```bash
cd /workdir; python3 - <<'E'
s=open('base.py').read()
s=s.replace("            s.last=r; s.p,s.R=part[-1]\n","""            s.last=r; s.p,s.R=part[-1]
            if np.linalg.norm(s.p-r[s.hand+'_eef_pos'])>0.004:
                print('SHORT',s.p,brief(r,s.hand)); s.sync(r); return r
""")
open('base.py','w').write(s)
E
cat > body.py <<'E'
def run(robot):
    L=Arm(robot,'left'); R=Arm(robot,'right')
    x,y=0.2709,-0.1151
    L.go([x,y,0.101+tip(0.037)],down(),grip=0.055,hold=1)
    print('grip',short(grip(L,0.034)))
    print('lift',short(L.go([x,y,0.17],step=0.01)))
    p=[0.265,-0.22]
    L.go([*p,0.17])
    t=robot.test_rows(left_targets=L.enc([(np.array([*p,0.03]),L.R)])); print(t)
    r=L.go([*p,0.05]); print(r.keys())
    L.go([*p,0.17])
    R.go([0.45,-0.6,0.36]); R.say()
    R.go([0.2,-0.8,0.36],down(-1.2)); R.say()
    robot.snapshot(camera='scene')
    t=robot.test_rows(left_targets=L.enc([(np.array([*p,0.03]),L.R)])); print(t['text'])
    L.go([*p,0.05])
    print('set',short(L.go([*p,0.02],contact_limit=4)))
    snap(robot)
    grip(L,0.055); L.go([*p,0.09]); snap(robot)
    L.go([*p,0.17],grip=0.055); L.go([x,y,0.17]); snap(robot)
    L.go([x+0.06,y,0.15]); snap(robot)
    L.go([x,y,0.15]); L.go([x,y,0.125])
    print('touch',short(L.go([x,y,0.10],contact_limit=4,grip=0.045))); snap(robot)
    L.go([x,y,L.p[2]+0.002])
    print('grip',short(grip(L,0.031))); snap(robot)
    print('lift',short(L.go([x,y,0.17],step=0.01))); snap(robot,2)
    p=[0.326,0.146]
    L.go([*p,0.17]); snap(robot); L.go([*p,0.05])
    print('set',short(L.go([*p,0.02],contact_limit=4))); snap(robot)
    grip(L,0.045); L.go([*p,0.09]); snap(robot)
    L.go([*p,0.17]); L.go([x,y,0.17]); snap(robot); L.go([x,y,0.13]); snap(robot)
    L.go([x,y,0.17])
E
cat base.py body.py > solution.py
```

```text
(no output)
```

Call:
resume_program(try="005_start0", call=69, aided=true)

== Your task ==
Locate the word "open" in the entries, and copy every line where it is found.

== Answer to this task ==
s=open('base.py').read()
open('base.py','w').write(s)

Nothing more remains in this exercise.